I've mentioned it to so many people
It's actually quite nice to talk to
Someone
I'm going to be honest
I've not been able to talk to anyone

I'd no intention of mentioning
I'm not considering,
Well this is what I am saying
And so this is why -hy -hy

I'm sure that is has been noticed
Which I know which I said
And's not worth saying
But if I'd don't get it
I won't be able to talk to anyone

If he phoned up and said 'look now'
He's reconsidering
Well if it happens, I'll understand
Yeah yeah yeah

In contrast to Mentioning's conventional melody and verse-chorus-reprise structure, its lyric refuses to adhere to the standard story-line arrangement of most pop songs. The formal framework of the tune plays against the unusual nature of the words, arousing enough suspicion for us to recognise the lyric as one person talking to another. Accordingly, we end up listening to the song in much the same way as we would listen in on a nearby conversation.

In a more recent piece, Starr herself was the randomly-found object of her work. While making a video in her studio, she suddenly burst into tears. Turning the camera on herself she was able to make a record of her misery, naming the work Crying (1993). The simple video shows Starr in tears wearing a black shirt, pressed into the corner of a white space. As a video installation, when the monitor is placed in the same position as Starr - in the corner of the room - its presence is profound. More than any other peice of her work, it enters the psyche, stealing nothing but leaving behind an air of intrusion. In this way Crying (1993) is the perfect crime: a cerebral break-in on several levels, all of which have been carefully considered by the artist. (I was slightly alarmed after I saw Crying that Starr was able to tell me exactly what had taken place in her mind.)

The first reaction upon viewing Crying is to consider laughing, or at least to assume this is all some kind of joke. But as we begin to feel that Starr is really crying, and not acting, the work bypasses the concious and goes straight to the lump in the throat. At this point it is very easy to feel sympathetic and the need to know why she is crying becomes overwhelming. We begin to make comparisons with our own experience of what has made us cry in the past, by which point we are high on empathy. For all the concern about why she is crying, this piece can only ever be about us, and why we would cry.

'Our own selves make us most unhappy, and that's why we are so anxious to lose them, don't you think? Remember the Erinyes?'
'The Furies', said Bunny, his eyes dazzled and lost beneath a bang of hair.
'Exactly. And how did they drive people mad? They turned up the volume of the inner monologue, magnified qualities already present to great excess, made people so much themselves that they couldn't stand it.'

This is how Crying works: it becomes part of the inner monologue. We are left very much aware of ourselves while we watch her inner turmoil incarcerated on an endless video loop, studying her emotion like a germ under a microscope.

Starr's latest investigation, Erik , began when she found a scrawled note in the street.
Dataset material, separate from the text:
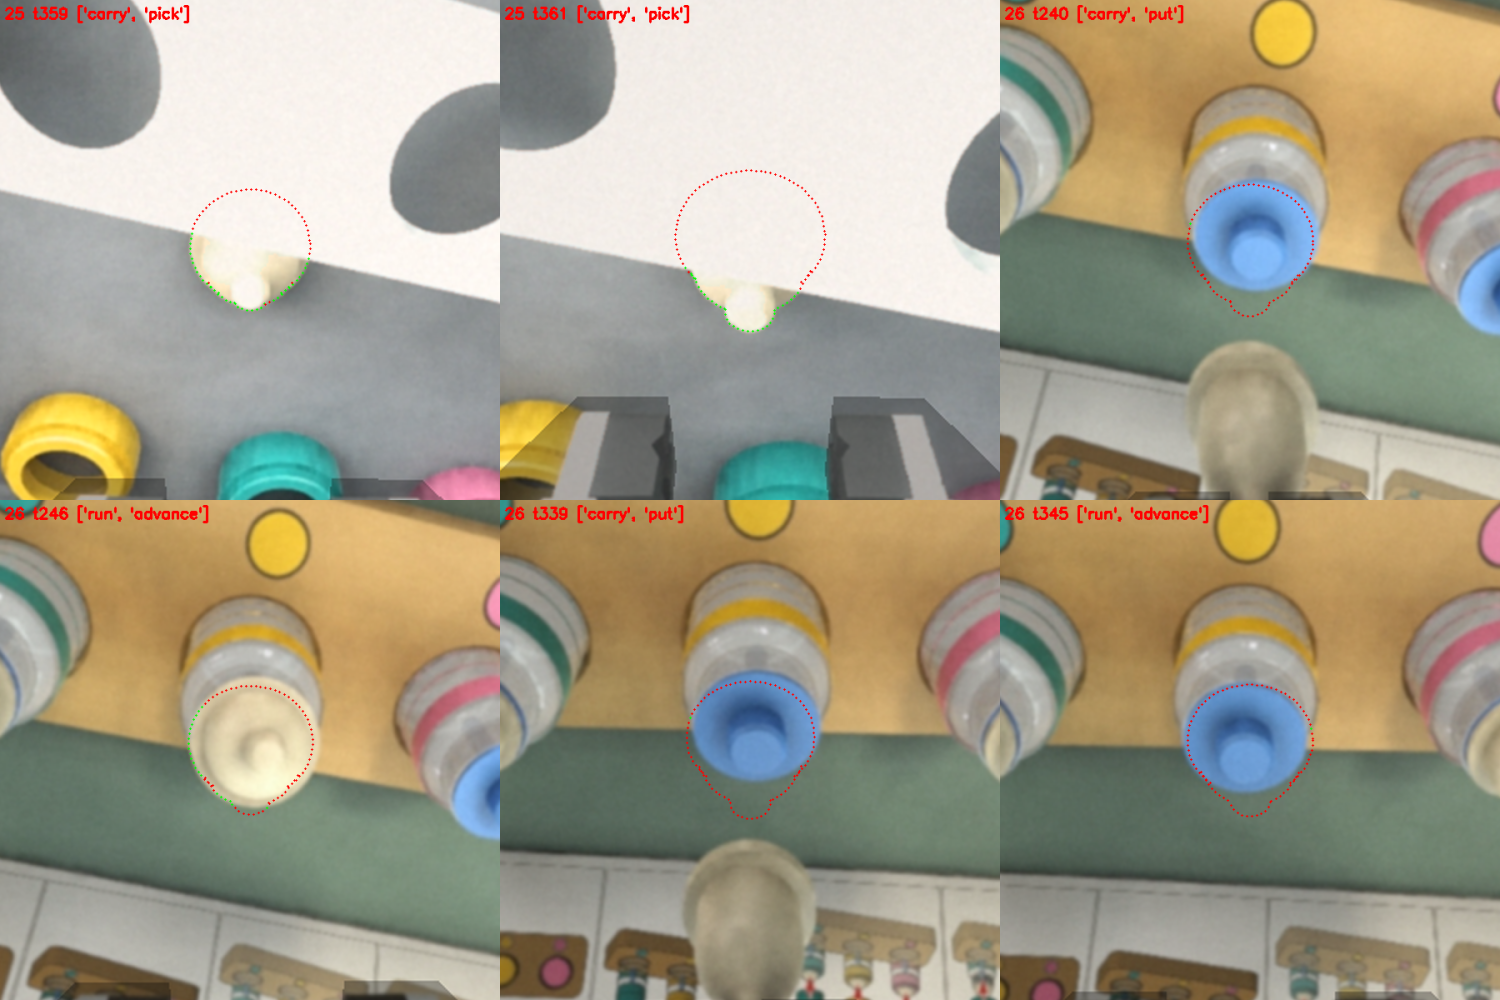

She took it back to her studio, where it lay ignored until several people told her that they knew Erik and proceeded to describe him. Starr has re-enacted these descriptions on video and produced audio tapes - only to be played on headphones - where further accounts are whispered, seducing the ear as if someone were leaning over to bitch about a person standing right next to you. Already, there seems to be something irredeemable in Erik's character, which provides acquaintances with an endless source of gossip and Starr with all the raw material she needs. No doubt, Starr is intrigued by the way Erik is defined by other people's descriptions, and by the fact that she has no control until she forms her findings into their final state. While many young artists will merely re-present everyday life, Starr impels what she finds through magical transformations - and this is her real strength. In her brief body of work, she has managed to suspend chance within order like an organic culture resting in a petri dish. In buckling both elements together, she celebrates the absurd ways in which we try to make sense of the world.